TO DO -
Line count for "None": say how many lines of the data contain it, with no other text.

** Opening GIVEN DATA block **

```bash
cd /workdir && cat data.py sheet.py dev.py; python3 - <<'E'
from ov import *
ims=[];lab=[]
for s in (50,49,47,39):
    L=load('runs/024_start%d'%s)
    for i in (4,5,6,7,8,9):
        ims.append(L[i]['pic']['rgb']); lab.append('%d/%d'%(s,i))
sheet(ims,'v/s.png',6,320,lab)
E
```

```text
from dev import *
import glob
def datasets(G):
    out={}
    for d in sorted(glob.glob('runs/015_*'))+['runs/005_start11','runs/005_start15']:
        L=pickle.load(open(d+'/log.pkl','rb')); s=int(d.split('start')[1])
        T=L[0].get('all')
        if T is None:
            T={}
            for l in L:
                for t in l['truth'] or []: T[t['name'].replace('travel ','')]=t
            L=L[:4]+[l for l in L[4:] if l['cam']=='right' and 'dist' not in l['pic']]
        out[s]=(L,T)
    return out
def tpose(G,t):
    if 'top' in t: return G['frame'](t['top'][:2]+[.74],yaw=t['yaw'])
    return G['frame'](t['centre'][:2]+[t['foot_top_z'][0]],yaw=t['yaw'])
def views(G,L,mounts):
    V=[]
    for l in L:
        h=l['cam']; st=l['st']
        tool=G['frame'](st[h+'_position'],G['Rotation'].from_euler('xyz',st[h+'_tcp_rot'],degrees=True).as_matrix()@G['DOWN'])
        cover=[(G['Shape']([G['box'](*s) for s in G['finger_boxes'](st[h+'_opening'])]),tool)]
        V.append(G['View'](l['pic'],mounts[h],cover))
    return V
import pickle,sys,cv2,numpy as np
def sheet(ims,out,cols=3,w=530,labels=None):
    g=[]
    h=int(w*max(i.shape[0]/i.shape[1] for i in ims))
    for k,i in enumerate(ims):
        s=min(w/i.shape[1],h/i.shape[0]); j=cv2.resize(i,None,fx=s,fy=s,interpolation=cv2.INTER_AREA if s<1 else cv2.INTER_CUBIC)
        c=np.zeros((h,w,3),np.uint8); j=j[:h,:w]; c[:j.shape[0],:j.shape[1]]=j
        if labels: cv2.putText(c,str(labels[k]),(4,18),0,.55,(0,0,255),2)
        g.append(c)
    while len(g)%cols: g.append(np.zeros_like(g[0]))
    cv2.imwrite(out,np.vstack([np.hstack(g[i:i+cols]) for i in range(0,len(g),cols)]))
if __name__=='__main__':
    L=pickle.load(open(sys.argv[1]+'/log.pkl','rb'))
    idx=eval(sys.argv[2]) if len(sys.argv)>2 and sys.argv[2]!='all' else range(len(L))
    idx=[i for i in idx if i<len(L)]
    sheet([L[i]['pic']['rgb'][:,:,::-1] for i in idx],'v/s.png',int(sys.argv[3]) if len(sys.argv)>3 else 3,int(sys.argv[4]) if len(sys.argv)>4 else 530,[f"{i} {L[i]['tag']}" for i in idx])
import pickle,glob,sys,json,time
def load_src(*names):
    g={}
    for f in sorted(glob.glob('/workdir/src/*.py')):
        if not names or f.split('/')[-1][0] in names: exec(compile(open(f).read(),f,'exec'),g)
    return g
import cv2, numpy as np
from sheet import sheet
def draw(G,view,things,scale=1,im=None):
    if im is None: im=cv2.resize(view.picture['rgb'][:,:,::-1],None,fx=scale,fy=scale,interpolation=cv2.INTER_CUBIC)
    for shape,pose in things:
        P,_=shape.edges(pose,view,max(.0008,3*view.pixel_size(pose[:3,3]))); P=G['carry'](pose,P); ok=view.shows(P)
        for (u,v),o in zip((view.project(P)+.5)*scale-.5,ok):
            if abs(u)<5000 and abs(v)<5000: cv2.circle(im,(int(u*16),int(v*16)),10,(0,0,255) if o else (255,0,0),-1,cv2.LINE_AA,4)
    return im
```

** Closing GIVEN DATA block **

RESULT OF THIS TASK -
5